Put Your Trust in ... Russ?


The 2-year-old bay colt and the two guard from Brooklyn are linked by a name—a once damning, now loving adjective of a name. Last April, Louisville coach Rick Pitino christened two of his other racehorses after players, calling the fast one Siva, for his point guard, Peyton Siva, and the big one Gorgui, for his 6'11" center, Gorgui Dieng. The coach purchased the bay at auction two months later for $145,000, on the advice of Doug O'Neill, the trainer of 2012 Kentucky Derby and Preakness winner I'll Have Another. O'Neill began working with the colt in Los Angeles last summer and told Pitino that it was a "giving" horse with natural speed—but it just might be impossible for a jockey to control. "He gives you 110 percent every day," O'Neill said, "but he isn't always doing the right thing 110 percent."

"I have a player who can be the MVP for either team," Pitino replied. "It sounds like a four-legged Russ Smith."

And so Smith's nickname became the horse's name. If they ever meet, college basketball's most endearingly reckless star—the 6-foot, 165-pound, dribble-attacking and pocket-picking junior who leads the fifth-ranked Cardinals in scoring and steals—has something he wants to ask his equine brother:

"Do you know that my name is Russdiculous too?"

RUSSDICULOUS: a Pitino portmanteau, coined at a January 2012 practice for the purpose of criticism. As Smith recalls, his ongoing battle with a condition endemic in Big Apple ballers—call it shot-selectiveness deficiency disorder—caused Pitino to snap, "That shot was ridiculous! Only you would take that shot. That shot was ... Russdiculous!"

Smith fired frequently and inefficiently through most of last season—taking a whopping 35.6% of the Cardinals' shots and making a woeful 35.6%—as the sixth man on a team that stumbled out of the polls by late January. But when Louisville came alive and went on an 8--0 run in March, Smith was invaluable. "Without him," Pitino says, "we have no chance of winning the Big East tournament and going to the Final Four." During that run a semantic shift occurred. RUSSDICULOUS evolved to mean, able to make enough winning plays to get away with pushing your coach to the brink of a nervous breakdown.

Smith frayed the nerves of opposing ballhandlers by making a school-record 87 steals (despite playing just 21.5 minutes per game), but his nail-biting habit so annoyed Pitino that trainer Fred Hina was ordered to paint Smith's fingers with Thum, a foul-tasting liquid usually used on children. Before Smith hit the free throws that iced the Big East championship—his first title at any level—he yelled over to Pitino, "I finally won something!"

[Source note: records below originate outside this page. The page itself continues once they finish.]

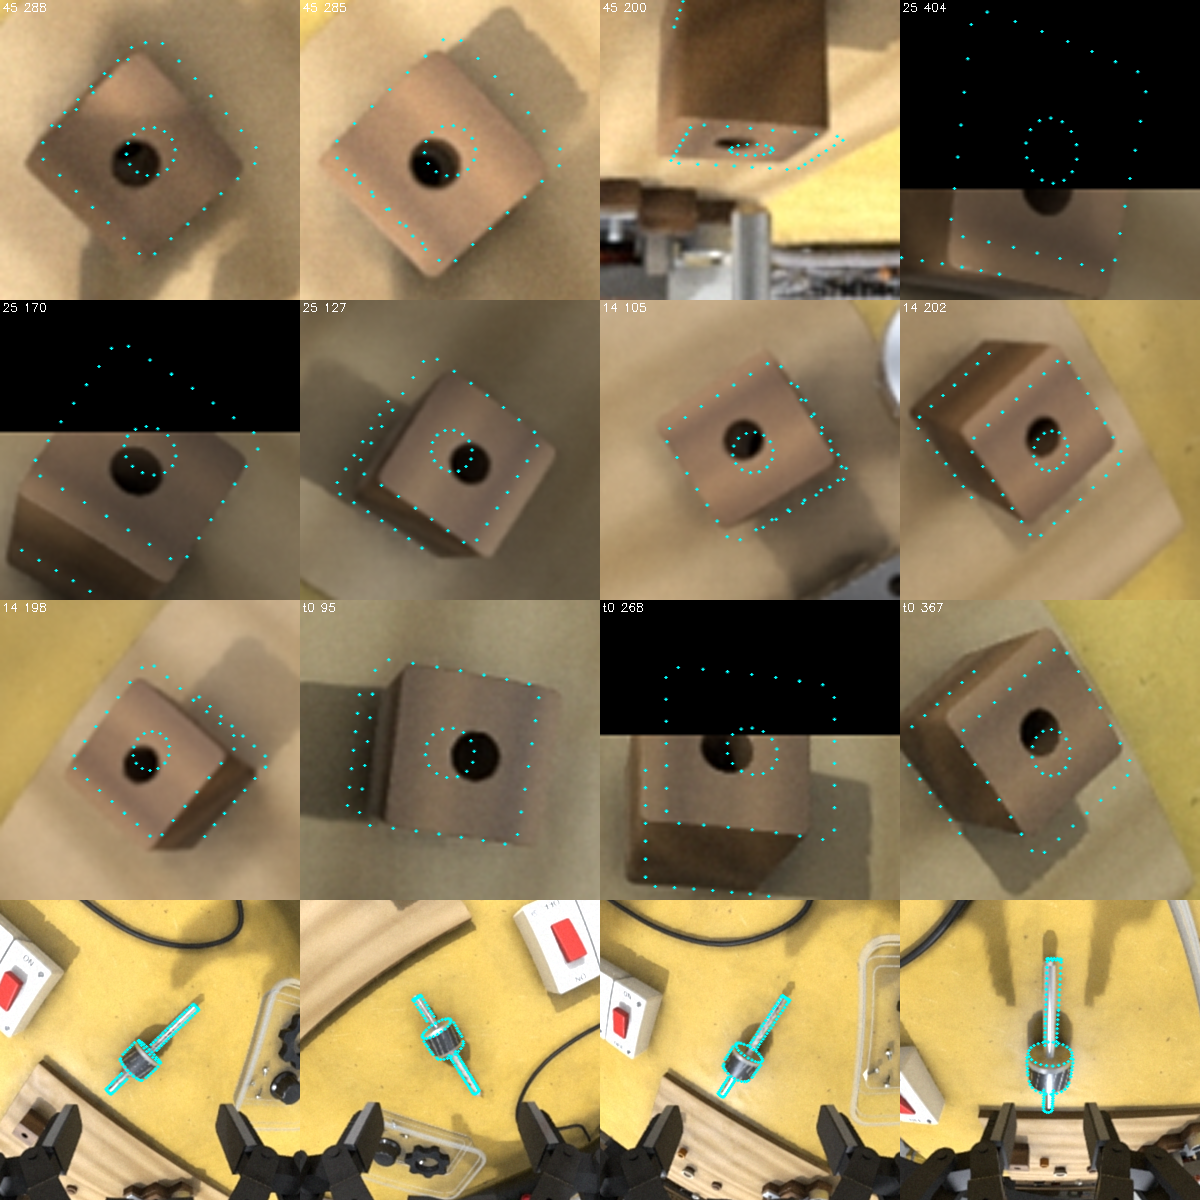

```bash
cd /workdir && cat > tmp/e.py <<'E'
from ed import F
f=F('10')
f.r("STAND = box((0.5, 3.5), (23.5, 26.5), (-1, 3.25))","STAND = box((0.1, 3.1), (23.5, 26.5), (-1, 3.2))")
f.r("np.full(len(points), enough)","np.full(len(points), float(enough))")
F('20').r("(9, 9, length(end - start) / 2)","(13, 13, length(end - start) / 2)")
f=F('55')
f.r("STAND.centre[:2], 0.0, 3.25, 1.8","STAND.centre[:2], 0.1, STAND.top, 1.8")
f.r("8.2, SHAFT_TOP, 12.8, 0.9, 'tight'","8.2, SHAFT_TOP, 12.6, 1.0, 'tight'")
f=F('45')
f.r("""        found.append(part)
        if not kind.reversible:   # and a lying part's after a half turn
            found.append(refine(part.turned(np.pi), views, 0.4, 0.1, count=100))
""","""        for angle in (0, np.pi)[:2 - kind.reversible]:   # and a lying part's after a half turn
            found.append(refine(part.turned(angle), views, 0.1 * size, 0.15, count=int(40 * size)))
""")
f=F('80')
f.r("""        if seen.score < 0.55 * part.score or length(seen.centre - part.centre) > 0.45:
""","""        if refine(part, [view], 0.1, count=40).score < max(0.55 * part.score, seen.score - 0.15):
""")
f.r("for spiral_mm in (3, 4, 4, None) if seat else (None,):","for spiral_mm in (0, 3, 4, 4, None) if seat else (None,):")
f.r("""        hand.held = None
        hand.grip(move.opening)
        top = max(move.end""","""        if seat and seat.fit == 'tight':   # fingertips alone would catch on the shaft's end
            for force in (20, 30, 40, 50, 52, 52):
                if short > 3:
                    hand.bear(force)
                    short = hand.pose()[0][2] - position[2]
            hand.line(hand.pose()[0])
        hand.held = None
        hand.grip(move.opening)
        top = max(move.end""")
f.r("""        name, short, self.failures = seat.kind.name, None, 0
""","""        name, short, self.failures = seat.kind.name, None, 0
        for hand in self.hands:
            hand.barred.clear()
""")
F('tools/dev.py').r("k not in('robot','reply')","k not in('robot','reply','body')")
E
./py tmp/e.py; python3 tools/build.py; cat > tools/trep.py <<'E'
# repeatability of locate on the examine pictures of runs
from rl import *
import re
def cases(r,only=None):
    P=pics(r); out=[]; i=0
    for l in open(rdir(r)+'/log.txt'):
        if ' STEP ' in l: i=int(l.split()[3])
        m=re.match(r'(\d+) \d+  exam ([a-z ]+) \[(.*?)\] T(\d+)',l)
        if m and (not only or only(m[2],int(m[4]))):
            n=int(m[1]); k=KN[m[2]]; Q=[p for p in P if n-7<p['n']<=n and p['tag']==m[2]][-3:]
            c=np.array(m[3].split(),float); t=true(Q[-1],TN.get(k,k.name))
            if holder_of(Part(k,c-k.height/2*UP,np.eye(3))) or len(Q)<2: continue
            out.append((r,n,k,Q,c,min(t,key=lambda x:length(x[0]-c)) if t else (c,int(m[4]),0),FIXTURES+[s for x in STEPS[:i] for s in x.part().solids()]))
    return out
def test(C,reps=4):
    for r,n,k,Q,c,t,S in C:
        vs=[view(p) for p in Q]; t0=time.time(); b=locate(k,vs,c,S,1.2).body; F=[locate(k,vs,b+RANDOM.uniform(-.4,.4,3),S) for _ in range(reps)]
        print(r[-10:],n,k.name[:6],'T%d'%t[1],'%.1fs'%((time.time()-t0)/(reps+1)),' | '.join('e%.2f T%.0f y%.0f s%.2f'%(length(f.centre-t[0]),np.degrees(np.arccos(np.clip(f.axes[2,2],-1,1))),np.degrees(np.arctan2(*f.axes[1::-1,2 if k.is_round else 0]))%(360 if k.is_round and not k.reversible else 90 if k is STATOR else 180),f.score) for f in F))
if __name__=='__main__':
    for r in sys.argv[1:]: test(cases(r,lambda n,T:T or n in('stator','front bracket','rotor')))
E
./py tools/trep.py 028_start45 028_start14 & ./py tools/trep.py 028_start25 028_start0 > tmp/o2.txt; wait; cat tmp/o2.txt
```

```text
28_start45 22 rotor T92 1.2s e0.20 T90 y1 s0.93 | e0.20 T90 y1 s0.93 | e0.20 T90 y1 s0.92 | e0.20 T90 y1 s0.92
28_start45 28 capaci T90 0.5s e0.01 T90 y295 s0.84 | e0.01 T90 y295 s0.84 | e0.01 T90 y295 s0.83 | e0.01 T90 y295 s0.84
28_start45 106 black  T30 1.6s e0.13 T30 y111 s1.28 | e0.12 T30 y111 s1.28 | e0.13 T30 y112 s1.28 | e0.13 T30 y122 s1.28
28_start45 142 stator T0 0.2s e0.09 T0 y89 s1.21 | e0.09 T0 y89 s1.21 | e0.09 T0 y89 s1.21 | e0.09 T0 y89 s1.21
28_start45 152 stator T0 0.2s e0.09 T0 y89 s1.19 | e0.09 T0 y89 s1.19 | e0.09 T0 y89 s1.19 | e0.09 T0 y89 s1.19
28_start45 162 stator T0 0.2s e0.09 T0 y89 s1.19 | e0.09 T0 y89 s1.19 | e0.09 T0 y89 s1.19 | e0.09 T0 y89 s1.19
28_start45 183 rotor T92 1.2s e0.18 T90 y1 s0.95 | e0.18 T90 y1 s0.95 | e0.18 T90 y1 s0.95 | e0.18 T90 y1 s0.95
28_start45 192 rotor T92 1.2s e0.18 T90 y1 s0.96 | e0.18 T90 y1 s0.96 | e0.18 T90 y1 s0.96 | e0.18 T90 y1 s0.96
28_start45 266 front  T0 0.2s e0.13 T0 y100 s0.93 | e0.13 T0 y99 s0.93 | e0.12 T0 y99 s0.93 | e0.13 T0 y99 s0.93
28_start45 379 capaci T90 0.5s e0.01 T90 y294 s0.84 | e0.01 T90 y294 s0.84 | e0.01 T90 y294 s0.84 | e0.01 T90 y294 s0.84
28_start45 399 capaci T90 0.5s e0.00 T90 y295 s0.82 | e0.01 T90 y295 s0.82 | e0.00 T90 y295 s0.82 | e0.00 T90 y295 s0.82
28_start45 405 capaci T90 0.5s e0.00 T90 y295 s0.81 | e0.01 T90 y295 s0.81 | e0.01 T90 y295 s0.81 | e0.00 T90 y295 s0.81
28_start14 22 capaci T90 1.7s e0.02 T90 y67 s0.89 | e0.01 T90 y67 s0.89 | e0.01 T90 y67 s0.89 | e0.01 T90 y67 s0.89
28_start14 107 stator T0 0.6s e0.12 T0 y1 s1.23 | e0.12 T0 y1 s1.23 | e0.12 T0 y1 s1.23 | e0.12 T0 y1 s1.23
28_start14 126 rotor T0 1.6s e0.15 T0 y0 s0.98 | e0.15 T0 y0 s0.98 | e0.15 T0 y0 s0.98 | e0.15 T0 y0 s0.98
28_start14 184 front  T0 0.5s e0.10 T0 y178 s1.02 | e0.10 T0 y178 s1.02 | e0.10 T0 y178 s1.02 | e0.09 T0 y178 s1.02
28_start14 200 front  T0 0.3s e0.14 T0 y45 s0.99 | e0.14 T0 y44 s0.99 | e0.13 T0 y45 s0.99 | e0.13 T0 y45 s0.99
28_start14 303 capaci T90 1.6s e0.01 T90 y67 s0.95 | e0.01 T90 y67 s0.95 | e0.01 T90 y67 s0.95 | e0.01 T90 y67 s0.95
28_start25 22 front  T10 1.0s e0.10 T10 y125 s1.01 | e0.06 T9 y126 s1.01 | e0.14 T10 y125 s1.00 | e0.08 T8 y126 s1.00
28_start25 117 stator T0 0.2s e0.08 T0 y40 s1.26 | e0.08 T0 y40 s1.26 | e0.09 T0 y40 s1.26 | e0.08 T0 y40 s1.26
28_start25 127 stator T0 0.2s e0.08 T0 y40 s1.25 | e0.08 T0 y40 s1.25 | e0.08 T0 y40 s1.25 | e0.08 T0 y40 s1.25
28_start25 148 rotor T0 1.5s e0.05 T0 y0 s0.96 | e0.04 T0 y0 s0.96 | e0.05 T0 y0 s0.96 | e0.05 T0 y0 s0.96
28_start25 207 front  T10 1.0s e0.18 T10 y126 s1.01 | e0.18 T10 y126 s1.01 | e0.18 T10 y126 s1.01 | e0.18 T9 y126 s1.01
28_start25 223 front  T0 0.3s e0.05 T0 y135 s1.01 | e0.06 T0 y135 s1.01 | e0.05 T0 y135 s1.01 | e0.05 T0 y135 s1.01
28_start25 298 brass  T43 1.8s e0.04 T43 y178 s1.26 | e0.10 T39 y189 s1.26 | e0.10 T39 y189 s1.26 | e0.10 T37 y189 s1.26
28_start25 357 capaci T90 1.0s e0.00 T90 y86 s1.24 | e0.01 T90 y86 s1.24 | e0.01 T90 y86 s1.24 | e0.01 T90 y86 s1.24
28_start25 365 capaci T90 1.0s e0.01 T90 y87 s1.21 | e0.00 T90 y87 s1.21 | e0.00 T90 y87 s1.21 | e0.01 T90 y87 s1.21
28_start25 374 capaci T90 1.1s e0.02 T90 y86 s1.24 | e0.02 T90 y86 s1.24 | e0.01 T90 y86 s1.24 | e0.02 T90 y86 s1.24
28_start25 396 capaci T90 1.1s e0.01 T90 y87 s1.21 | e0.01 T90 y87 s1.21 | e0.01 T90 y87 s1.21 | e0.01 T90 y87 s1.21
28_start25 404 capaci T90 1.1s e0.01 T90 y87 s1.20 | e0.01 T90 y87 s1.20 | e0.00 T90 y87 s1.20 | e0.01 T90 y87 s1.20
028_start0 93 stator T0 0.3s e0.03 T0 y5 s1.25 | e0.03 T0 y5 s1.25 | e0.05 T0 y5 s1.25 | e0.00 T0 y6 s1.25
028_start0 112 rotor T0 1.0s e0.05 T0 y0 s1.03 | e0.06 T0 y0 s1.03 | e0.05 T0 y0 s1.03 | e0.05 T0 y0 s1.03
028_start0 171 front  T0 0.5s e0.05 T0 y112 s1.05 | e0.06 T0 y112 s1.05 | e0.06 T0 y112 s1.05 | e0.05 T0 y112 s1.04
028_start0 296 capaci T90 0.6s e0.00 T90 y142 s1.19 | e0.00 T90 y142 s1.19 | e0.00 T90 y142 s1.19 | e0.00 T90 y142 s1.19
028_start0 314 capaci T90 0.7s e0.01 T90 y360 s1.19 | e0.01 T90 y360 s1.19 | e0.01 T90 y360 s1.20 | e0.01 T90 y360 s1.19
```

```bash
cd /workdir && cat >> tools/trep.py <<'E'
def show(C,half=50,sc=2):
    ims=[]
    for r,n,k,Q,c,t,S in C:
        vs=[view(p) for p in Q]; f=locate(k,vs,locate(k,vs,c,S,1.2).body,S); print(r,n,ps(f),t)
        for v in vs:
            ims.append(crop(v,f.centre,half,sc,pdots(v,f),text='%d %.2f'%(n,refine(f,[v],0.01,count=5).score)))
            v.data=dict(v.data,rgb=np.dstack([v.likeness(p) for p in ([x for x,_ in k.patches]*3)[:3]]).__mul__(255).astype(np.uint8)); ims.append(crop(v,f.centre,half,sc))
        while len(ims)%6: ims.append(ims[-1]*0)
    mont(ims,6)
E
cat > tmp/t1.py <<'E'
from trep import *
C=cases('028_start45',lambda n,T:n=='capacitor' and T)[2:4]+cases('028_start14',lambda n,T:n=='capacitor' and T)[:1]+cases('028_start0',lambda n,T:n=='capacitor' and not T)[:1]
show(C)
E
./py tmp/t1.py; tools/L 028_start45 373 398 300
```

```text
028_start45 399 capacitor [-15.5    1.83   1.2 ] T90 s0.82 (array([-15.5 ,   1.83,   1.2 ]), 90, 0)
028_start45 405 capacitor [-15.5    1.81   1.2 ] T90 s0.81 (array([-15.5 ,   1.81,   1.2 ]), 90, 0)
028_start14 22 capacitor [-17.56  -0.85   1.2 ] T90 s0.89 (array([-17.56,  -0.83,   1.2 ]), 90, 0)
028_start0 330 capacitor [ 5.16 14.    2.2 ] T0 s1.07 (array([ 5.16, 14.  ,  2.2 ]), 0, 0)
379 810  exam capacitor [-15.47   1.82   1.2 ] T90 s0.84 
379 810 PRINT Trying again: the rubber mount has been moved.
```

In the 59--56 victory over New Mexico that put the Cardinals in the Sweet 16, Smith botched a dunk but hit all three of his shots from behind the arc—and gave Pitino bunny ears on national TV after the game. Playing point guard in relief of Siva, who had fouled out, in the final three minutes of their Elite Eight comeback over Florida, Smith missed two wild shots and committed two turnovers ... but sank two decisive free throws with 17.8 seconds left.

In the postgame celebration Smith, who had once responded to a Pitino tongue-lashing in practice by requesting (but not receiving) a hug, locked onto the Cardinals' coach for a relieved and heartfelt embrace.

Bloodlines are paramount in horse breeding, and Russdiculous was sired by Malibu Moon, an esteemed great-grandson of Secretariat. The bipedal Russ Smith is an outsized character who was sired and trained by an even more outsized character. That would be Big Russ, a 41-year-old Brooklynite who's a bigwig in Harlem.

Big Russ grew up as one of 10 siblings in a Midtown welfare hotel near Madison Square Garden, cooking and selling (but, he says, never using) crack as a teen in the mid-'80s. He was a defensive specialist (and self-described bully) as a guard in a brief playing career at Molloy College in Rockville Centre, N.Y., and for a pro team in Tunisia. He worked in security and management for rap artists Trina and Big 5, among others. In the '90s, Big Russ also took up acting, landing a Foot Locker commercial and appearing in an East Village bio play about Tupac Shakur. He was the basketball consultant on the 2000 film Finding Forrester, in which he appears on the credits right after Casey Affleck. That was how an eight-year-old Smith got a flicker of screen time as an extra, running across a Bronx street in a pair of long johns.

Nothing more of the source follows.